What Is Creatine? Creatine is a compound that can be readily produced by the body and is not required in the diet, except in individuals with uncommon defects in creatine biosynthesis.
What Does Creatine Do? The primary role of creatine is to facilitate the recycling of adenosine triphosphate (ATP), the energy currency of the cell. Creatine is converted to phosphocreatine in the liver and kidneys, and transported to other organs where it acts like a battery for quick energy, especially in the high energy-requiring tissues of muscle and brain. In this process, the phosphate group of phosphocreatine is donated to adenosine diphosphate (ADP) to make ATP, which also regenerates creatine. Cells obtain energy for a wide variety of purposes by releasing the stored energy in ATP, producing ADP and phosphate. The creatine is returned to the liver and kidneys to be recharged with energy by conversion again to phosphocreatine. Creatine also acts as an acid-base (pH) buffer in tissues.
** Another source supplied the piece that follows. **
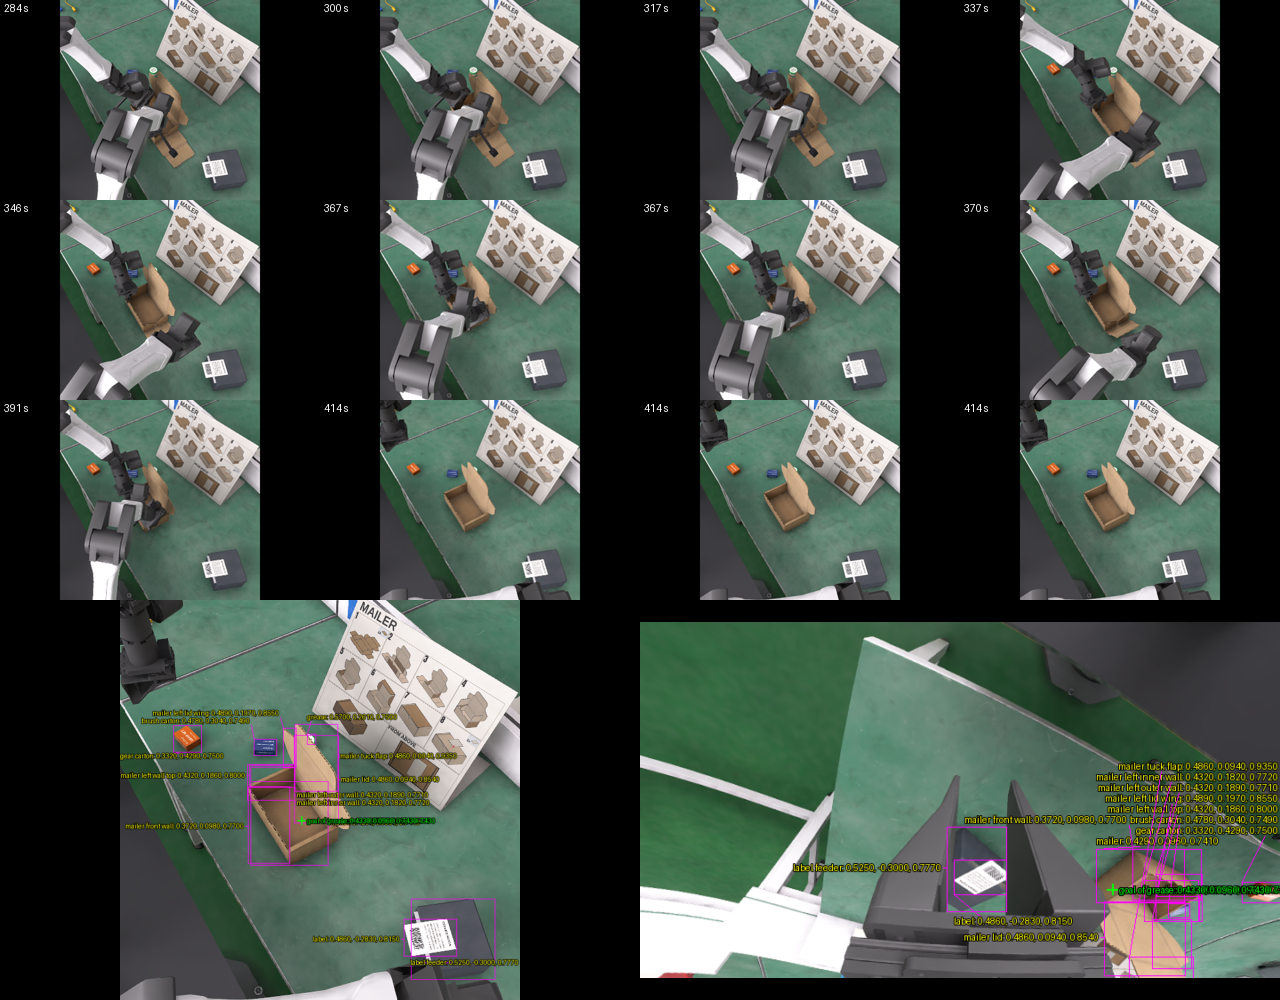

What Does a Creatine Deficiency Appear as? Creatine biosynthesis is adequate for needs, and creatine deficiency does not occur, except in individuals with three different defects in creatine biosynthesis or transport. In those disorders, signs of creatine deficiency generally presents as brain dysfunction, including intellectual disability/developmental delay, attention deficit hyperactivity disorder (ADHD), ASD, and/or seizures. One of the 3 genetic conditions, creatine transporter deficiency (CTD), also known as X-linked creatine deficiency, is not rare, and has been estimated to account for between 1-2% of males with intellectual disability. The other two conditions, arginine:glycine amidino transferase (AGAT) and guanidinoacetate methyltransferase (GAMT) deficiencies, are very rare.
What About Creatine‘s Use in Autistic Spectrum Disorders (ASD)? The above three creatine deficiency disorders are rare in ASD, but several cases have been reported (https://www.ncbi.nlm.nih.gov/pubmed/23622406). Creatine supplementation reverses all or some of the disease manifestation in children with AGAT and GAMT deficiencies, and in some individuals with CTD. Beyond these conditions, some experts have observed anecdotal clinical improvement in a subset of their patients with ASD in general, prompting them to recommend creatine in their ASD patients.
What About Creatine‘s Use in Other Conditions? Creatine supplements are in wide use by athletes and bodybuilders. Creatine is often thought to increase strength and lean muscle mass, and to assist muscle to recover more quickly during exercise. Creatine is most effective in high-intensity training and burst performance.
What Are the Common and/or Important Side Effects of Creatine? Body building dosages of creatine in adults is typically about 10 grams a day, and that dose is in wide usage. High dosages of creatine supplements rarely can lead to kidney and/or liver dysfunction in susceptible individuals. Edema is another potential side effect. Doses of 3 to 5 grams or less a day are generally considered to be safe in adults, and side effects are rare.
Is There Any Laboratory Testing for Creatine? Specialized laboratory testing can measure creatine and guanidinoacetate (the immediate precursor to creatine) levels in blood, and diagnose AGAT and GAMT deficiencies. However, CTD has normal creatine levels in blood, and decreased levels are only noted in brain. Testing for this condition includes urine creatine (may be elevated in CTD), and brain magnetic resonance spectroscopy (available on some MRI machines).